May 13, 2021
Uncorked


Uncorked: England’s Nyetimber puts emphasis on sustainability

Bird Bangers work so well in the Nyetimber vineyards they can have an affect on humans.

In an effort to protect the vines’ berries, a tasty treat for birds as they ripen, a device makes a loud noise to scare the winged poachers away. It’s one of the many ecologically friendly practices the English sparkling wine house has used to focus on sustainability and harmony with nature.

“A Bird Banger gives off a loud pop that drives away birds,” said Alec Robinson, Nyetimber brand ambassador. “We try, as always, not to be heavy-handed. There are way fewer bugs around when birds are present. They are useful and eat things that would go on to eat our grapes, too. You will jump when you hear [a Bird Banger] if caught off guard.”

In a Zoom call the day after Earth Day, the affable Robinson detailed Nyetimber’s bold venture into English winemaking despite the naysayers, and discussed its environmental commitment.

When Chicagoans Stuart and Sandy Moss decided to plant vineyards of the classic Champagne varieties of chardonnay, pinot noir and pinot meunier in 1988, there were 36 vineyards. Today, there are over 770.

“People have woken up to the idea that you can grow world-class grapes and make sparkling wines here,” Robinson said. “It’s an incredibly exciting time to be part of an industry that’s still young and growing, and also be at the forefront of a new category.”

With 11 separate vineyards in the counties of West Sussex, Hampshire and Kent, Nyetimber has preserved large wildlife corridors to not disturb the habitat of native animals. Sheep graze vineyards in the winter, which reduces mowing, while their droppings add natural nitrogen fertilizer to the soil. Sonar and kites also help scare away birds, and used grape skins are composted.

Even a bottle that is just 10% leaner helped reduce fuel usage. It’s only a small amount of glass that over time adds up.

But it fits the culture of innovation at Nyetimber.

It was fitting that last year, Nyetimber was one of 12 wineries to “formally achieve recognition for sustainable credentials under the industry’s environmental sustainability scheme” by Sustainable Wines of Great Britain certification.

“Our overarching ambition is to have a low-input philosophy,” Robinson said. “We use natural methods first. Any movements are targeted to manage vagaries of weather, and bolster biodiversity. These are natural management systems for keeping vineyards healthy. Flora and fauna do the work for us. Half of our estate is nonproductive hedgerows. We have trees and forests that manage and bolster the ecosystem.

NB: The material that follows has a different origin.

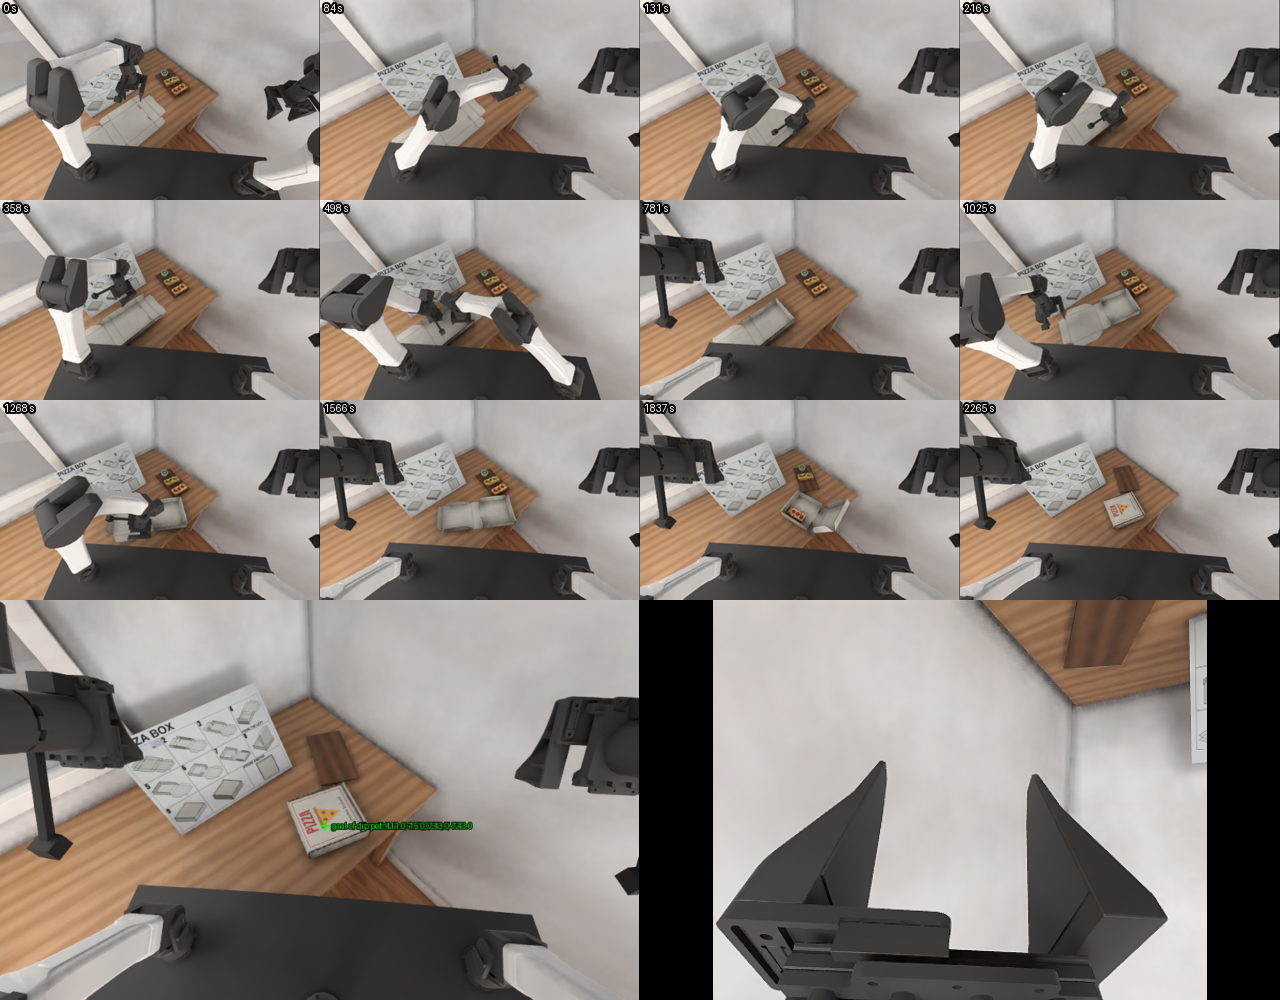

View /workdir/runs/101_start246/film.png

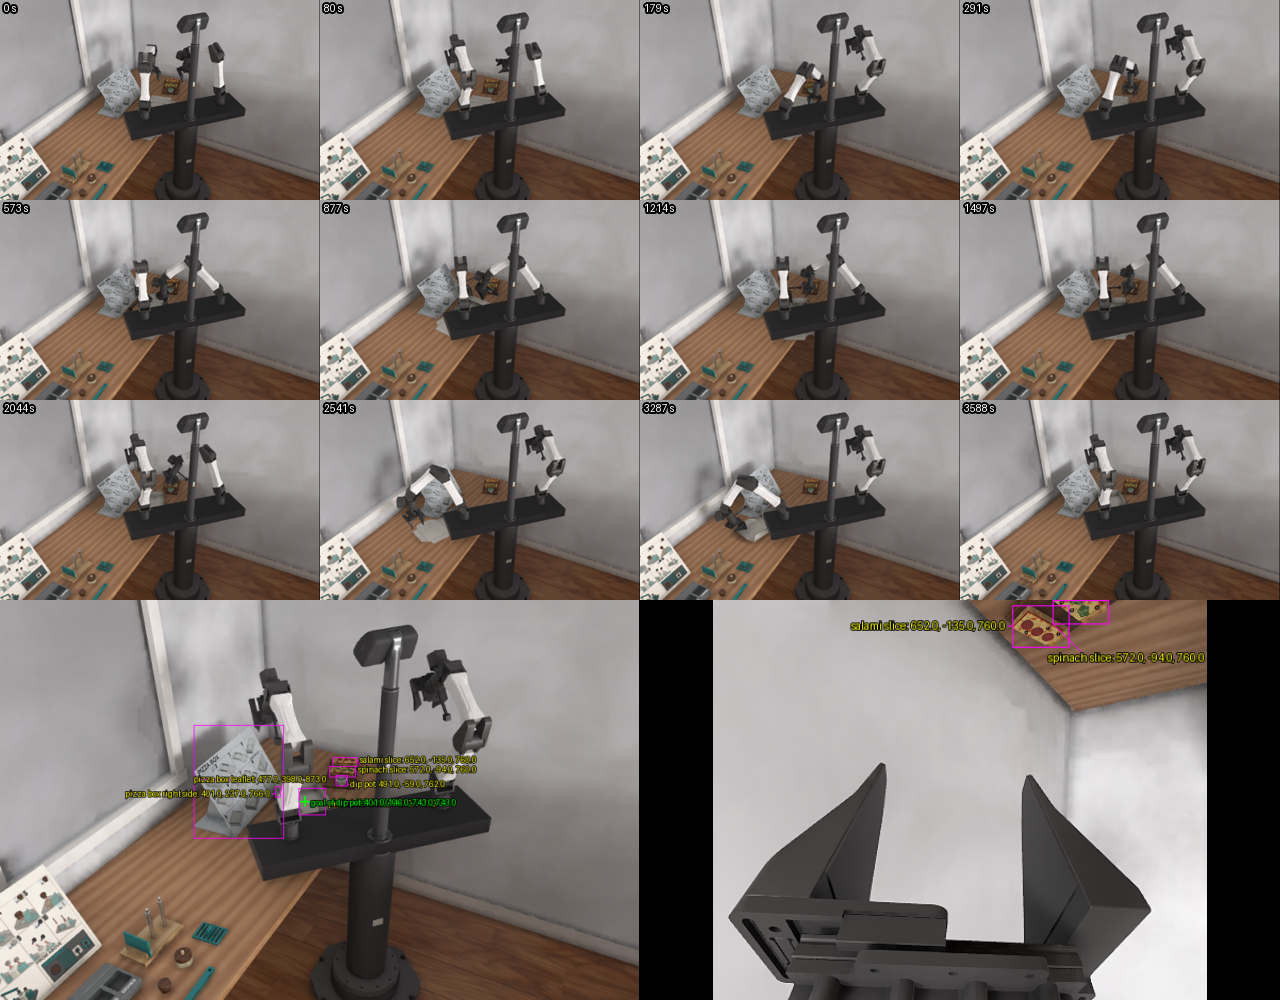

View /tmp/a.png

We planted 2,300 trees last year, and that has always been part of our philosophy. We have a 360-degree approach to look at what we need to do as responsible producers, and always want to measure and improve our process.”

While the winemaker has done its duty as steward of the land and has proved that the new frontier of possible grape-growing regions includes English counties, the Nyetimber Classic Cuvee Multi-Vintage ($55) also delivered as an awesome sparkling wine.

It has a lively, crackling acidity that livens up your palate. Yeasty aromas on the nose and flavors of stone fruit, green apple, warm red apple and sage. Even with the high acidity, a mouth-coating texture develops.

The south-facing slopes for growing provide shelter from the harshest of the coastal weather, and the soils are almost identical to Champagne, France, with chalk and green sand. But the colder and rainier English weather chased away any serious ambitions about planting chardonnay or pinot noir for years; the former wouldn’t ripen, and the latter would rot under water pressure due to its thin skins.

Vineyards were thought about in the 1970s, and today there’s a full planting boom underway. What if the climate continues its warming trend? What would be the potential for English sparkling wine, and could a still wine of chardonnay or pinot noir become en vogue?

“That opens a Pandora’s Box of questions,” Robinson said. “Being in the northern part of the growing region for the grapes we work with, the challenge for us is ripeness more often than not when it comes to acidity.

“We are singularly focused on making the world’s best sparkling wine,” he said. “We think we could make quite a good sparkling wine.”

In memoriam

Piedmont has lost a winemaking pioneer.

Pio Boffa, 66, the fourth-generation leader of Pio Cesare for 40 years, died after a battle with COVID-19 last weekend. His daughter, Federica Rosy, 23, assumes the leadership role of her father, and is the fifth generation to run the family estate. Pio’s cousin, Augusto Boffa, and Federica’s cousin, Cesare Benvenuto, will assist in operations as well.

Tasted in March, the Pio Cesare Barolo 2016 ($82) had dried roses and violets on the nose. There was leather, cherry and an herbaceous earthy note on an outstanding red wine. The Pio Cesare Barbera d’Alba 2018 ($25) was a dark fruit masterpiece with meaty flavors.